Q. I have a question on coding Workers’ Compensation claims. I work in a hospital system and hospital coders oversee our charts. I feel they under code for the work we do. They are afraid of audits and refusal to pay. Typically, they will return the chart so that I can document my time and then they will charge for the time spent instead of the documentation.
I’m told there are no “bullet points” or increase in medical decision-making for discussing over-the-counter (OTC) medication instead of prescribing NSAIDs or narcotics, reviewing mechanism of injury or ergonomics of their job, handouts on exercises or review of stretching/exercises, discussing/ making restrictions at the work site, or filling out forms for return to work/restrictions. I believe there are more layers of decision-making throughout the whole Workers’ Compensation visit.
A. Although it requires more work to see a Workers’ Compensation patient (for the same injury as a non-Workers’ Compensation patient), more and more Workers’ Compensation payors are insisting on less reimbursement for this work. In addition, the coding rules that we have from CMS do not give us extra credit for the extra work we do on these cases.
Time is unlikely to be very helpful as a coding guide because the E/M guidelines specifically preclude use of time for coding the E/M unless over half of the face-to-face time of the visit is composed of counseling or coordination of care, which is rare in urgent care. Thus time is mostly irrelevant for E/M coding in your setting.

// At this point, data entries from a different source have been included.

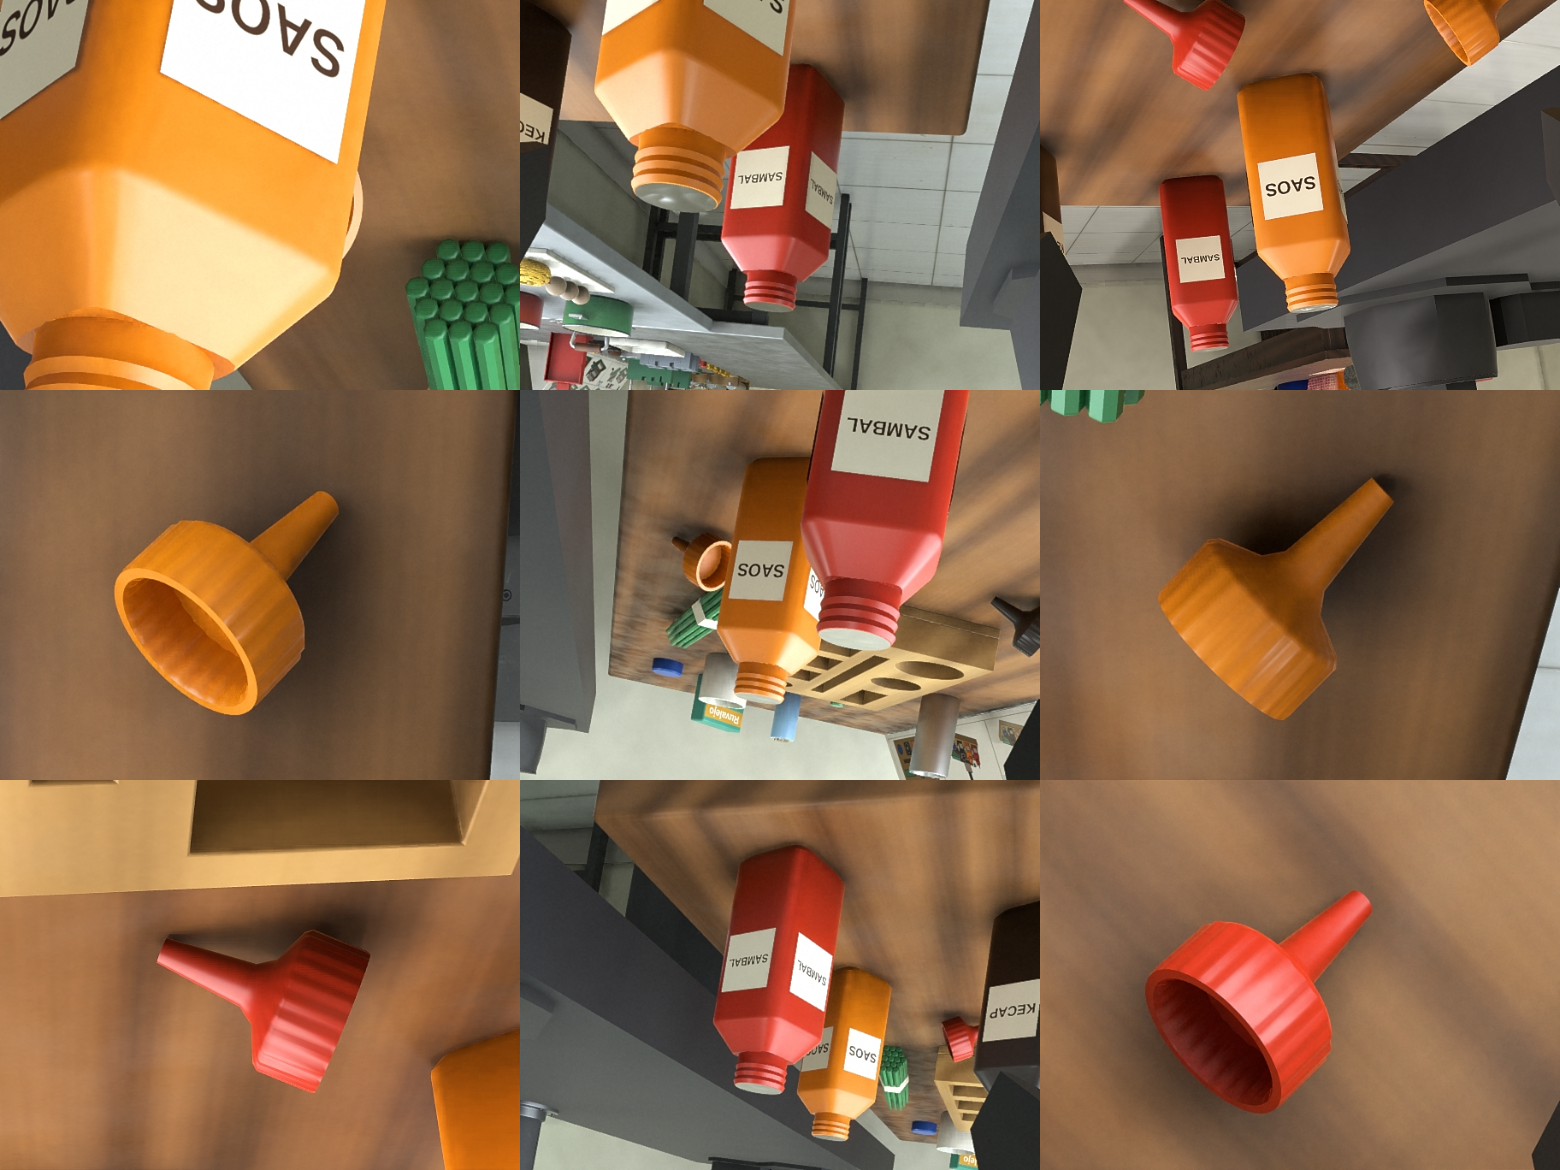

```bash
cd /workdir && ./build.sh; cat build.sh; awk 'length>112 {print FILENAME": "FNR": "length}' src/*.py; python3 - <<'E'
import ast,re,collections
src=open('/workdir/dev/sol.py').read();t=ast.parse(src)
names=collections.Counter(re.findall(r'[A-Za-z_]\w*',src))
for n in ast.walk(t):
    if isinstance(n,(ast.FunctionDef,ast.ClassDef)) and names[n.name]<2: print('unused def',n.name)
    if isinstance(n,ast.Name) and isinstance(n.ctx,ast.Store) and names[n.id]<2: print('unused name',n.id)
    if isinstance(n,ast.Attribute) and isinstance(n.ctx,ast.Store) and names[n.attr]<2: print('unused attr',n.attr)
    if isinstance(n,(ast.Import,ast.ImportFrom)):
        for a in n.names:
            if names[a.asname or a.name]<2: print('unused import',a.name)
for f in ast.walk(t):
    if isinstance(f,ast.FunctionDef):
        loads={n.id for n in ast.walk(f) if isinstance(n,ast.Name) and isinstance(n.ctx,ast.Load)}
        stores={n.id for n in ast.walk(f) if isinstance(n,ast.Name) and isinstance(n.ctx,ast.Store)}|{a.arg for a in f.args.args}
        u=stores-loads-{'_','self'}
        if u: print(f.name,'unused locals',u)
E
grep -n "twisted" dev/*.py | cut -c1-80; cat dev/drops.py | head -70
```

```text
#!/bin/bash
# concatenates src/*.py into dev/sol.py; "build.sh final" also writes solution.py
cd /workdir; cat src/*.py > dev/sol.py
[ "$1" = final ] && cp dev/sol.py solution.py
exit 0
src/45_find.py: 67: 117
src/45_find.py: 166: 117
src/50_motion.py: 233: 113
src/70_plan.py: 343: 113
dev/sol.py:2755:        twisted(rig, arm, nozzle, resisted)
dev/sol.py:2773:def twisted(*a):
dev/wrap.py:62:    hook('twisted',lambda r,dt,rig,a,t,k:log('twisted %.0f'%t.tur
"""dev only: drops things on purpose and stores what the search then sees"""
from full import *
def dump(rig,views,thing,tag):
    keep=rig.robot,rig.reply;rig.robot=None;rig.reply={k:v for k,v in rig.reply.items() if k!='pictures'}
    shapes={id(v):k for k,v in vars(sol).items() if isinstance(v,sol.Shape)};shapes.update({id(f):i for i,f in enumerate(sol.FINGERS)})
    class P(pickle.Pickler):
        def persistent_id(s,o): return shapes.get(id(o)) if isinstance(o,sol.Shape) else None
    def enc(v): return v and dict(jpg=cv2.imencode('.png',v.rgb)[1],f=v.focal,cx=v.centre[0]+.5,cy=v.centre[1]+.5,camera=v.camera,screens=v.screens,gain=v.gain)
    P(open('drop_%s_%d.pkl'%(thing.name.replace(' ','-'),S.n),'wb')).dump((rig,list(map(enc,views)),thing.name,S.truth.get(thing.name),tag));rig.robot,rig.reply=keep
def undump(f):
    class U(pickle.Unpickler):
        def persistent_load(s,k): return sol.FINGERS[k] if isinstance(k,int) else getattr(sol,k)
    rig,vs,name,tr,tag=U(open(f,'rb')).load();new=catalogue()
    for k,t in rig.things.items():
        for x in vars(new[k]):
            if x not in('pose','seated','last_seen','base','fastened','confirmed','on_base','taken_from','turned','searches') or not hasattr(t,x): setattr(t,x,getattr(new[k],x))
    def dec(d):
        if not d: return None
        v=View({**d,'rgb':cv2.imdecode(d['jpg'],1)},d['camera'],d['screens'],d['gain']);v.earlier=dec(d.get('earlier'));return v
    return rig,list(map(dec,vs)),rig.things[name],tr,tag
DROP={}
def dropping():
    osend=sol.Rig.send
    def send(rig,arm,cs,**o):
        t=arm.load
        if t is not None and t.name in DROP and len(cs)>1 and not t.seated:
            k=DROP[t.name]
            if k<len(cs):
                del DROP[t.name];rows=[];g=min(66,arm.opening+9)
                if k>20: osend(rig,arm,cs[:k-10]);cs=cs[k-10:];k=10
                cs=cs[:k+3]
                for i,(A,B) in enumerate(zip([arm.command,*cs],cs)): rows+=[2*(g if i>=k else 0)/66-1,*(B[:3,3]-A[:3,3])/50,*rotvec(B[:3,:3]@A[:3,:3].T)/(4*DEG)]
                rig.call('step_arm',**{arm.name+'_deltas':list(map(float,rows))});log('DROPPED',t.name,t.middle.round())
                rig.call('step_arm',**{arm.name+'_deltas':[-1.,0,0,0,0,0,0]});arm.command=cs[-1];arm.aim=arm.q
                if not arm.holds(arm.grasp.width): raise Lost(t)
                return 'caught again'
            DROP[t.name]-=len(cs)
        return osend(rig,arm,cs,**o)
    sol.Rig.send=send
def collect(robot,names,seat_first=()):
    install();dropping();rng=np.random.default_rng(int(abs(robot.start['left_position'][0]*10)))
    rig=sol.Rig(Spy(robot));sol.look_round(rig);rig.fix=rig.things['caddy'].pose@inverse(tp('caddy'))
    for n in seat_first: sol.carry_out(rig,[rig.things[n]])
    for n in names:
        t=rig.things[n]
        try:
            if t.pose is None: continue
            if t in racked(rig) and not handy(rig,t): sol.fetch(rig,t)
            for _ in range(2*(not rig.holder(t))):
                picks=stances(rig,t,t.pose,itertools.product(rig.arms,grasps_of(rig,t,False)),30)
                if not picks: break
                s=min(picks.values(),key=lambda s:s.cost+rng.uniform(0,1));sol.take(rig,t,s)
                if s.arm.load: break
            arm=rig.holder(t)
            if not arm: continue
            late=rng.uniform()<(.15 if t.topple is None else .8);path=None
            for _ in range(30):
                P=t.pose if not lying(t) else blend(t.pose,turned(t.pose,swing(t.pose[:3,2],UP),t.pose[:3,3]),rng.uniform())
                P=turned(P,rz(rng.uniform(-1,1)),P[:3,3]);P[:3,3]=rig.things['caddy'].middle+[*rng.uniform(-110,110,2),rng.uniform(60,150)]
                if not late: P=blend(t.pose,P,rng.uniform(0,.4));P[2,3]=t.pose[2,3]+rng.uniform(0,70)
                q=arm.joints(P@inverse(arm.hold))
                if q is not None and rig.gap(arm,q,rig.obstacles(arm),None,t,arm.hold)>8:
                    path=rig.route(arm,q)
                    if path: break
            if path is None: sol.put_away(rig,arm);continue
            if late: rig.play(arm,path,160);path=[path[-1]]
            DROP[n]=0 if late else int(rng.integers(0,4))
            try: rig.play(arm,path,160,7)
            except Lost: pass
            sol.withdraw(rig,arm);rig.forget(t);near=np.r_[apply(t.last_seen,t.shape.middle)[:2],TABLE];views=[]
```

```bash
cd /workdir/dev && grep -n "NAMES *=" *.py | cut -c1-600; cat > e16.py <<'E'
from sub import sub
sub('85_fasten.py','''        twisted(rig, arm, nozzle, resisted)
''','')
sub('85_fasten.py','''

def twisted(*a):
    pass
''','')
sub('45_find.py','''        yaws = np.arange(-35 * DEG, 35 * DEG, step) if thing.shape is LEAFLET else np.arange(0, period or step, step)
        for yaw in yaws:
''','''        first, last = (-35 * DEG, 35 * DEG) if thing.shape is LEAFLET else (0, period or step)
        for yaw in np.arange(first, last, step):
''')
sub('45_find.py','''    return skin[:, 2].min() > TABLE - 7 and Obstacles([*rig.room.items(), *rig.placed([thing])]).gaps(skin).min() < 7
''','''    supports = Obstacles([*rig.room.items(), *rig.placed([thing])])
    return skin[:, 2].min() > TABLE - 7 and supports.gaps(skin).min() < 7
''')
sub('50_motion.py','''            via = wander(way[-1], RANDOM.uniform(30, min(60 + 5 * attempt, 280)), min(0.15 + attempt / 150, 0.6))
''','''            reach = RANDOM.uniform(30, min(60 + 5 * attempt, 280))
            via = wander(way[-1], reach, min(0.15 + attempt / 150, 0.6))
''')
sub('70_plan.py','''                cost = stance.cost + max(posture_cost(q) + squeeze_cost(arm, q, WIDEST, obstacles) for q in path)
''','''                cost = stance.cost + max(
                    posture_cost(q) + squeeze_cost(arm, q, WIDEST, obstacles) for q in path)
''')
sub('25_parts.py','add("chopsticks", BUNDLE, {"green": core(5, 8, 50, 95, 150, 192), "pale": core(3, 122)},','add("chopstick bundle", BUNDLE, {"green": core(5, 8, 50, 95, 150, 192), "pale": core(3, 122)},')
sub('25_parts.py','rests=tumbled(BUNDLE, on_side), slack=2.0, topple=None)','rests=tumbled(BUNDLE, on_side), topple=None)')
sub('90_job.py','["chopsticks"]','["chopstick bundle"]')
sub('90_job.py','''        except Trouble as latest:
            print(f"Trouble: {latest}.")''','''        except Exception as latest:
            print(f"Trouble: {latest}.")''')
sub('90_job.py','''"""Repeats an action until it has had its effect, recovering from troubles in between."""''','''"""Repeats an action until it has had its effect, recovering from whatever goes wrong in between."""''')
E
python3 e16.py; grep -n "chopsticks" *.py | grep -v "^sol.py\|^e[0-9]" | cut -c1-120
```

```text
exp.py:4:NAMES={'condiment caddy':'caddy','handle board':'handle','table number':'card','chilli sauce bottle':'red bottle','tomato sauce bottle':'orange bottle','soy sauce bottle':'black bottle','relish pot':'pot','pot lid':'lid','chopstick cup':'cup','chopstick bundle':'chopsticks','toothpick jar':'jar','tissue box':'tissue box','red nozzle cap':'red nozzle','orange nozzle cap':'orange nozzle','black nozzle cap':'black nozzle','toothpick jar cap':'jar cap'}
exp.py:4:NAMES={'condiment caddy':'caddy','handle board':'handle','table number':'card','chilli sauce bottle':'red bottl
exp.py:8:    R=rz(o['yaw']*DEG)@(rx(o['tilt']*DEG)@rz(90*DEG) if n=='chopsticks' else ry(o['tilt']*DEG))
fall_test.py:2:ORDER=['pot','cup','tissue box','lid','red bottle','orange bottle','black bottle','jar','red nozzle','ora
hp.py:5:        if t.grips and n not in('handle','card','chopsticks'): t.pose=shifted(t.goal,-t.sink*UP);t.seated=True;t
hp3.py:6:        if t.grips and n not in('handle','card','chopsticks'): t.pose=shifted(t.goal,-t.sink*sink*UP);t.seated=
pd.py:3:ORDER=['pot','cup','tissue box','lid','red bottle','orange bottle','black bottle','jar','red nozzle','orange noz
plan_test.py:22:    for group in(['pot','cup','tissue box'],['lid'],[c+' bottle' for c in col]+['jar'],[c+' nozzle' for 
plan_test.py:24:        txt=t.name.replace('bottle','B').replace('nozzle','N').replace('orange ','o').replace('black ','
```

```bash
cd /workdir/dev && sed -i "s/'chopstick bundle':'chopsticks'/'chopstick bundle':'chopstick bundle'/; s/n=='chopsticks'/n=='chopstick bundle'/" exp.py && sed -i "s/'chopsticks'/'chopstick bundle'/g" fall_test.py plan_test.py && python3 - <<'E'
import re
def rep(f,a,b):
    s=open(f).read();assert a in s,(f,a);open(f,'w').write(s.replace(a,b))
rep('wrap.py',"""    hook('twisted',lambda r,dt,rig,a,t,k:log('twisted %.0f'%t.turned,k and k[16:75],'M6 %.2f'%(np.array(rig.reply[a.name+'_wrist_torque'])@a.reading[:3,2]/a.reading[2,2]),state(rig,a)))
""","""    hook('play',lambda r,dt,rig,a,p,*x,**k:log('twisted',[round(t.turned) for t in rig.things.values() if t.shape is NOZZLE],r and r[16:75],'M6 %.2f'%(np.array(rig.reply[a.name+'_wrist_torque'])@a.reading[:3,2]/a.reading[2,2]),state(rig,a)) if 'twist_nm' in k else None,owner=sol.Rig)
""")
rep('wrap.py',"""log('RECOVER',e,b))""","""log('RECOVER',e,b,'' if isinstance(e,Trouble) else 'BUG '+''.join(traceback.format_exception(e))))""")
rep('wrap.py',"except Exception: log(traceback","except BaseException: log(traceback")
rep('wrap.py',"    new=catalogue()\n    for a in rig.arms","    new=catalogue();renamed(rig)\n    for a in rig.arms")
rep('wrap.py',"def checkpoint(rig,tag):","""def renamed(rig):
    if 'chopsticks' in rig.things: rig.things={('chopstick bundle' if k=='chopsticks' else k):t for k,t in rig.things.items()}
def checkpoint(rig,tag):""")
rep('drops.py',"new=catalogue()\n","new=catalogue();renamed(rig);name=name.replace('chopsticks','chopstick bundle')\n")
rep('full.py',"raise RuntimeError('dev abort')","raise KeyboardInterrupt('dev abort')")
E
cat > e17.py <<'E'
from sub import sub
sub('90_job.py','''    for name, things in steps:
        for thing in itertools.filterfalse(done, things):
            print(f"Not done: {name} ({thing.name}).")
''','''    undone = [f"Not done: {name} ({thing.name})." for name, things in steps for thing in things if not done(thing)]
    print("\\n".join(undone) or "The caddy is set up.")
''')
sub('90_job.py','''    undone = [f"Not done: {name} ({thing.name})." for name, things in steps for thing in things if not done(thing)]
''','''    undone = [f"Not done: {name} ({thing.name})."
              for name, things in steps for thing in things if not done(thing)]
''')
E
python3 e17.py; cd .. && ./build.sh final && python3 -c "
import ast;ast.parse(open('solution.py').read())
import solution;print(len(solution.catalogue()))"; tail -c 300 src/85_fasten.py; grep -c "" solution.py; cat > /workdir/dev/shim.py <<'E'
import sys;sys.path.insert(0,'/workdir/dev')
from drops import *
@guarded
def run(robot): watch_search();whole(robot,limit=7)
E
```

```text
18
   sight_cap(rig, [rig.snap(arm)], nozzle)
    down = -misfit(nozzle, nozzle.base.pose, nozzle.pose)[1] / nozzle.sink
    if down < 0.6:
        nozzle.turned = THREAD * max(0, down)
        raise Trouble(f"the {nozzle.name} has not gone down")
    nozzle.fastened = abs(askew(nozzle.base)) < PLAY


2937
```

Some modifications to the complexity of medical decision making have been proposed to allow for coding credit for the additional work required to see a Workers’ Compensation patient. Although these modifications are in use by some occupational health providers, CMS is not likely to ever formalize these modifications as coding for Workers’ Compensation has always been ignored by CMS. This is not surprising as Medicare and Medicaid do not cover Workers’ Compensation injuries.
You are correct that the work involved in discussing medications, exercise handouts, and work restrictions; reviewing mechanism of injury; and filling out work forms does not increase the medical decision-making factor for the E/M level. However, CPT codes for filling out forms are listed on the Workers’ Compensation fee schedule for some states. Some states will accept CPT 99080, “Special reports such as insurance forms, more than the information conveyed in the usual medical communications or standard reporting form” and others may have their own codes. For example, California has created its own set of 5-digit codes that begin with the letters “WC.”
Q. Our claims for ear irrigation are being denied. We usually bill 69210- RT-59 and 69210-LT-59. What are we doing wrong?
A. Irrigation alone is considered part of the E/M code and is not separately payable. For 2014, CPT did change its description of code 69210, “Removal impacted cerumen requiring instrumentation, unilateral.” This change clarified that the code is unilateral and that physicians must use some type of instrumentation to remove impacted cerumen.
CPT defines cerumen as impacted if any one or more of the following conditions are present:
- Cerumen impairs the examination of clinically significant portions of the external auditory canal, tympanic membrane,or middle ear condition; (Note: This is almost always the case when cerumen removal is performed.)
- Extremely hard, dry, irritative cerumen causes symptoms such as pain, itching, hearing loss, etc.;
- Cerumen is associated with foul odor, infection, or dermatitis; or
- Obstructive, copious cerumen cannot be removed without magnification and multiple instrumentations requiring physician skills.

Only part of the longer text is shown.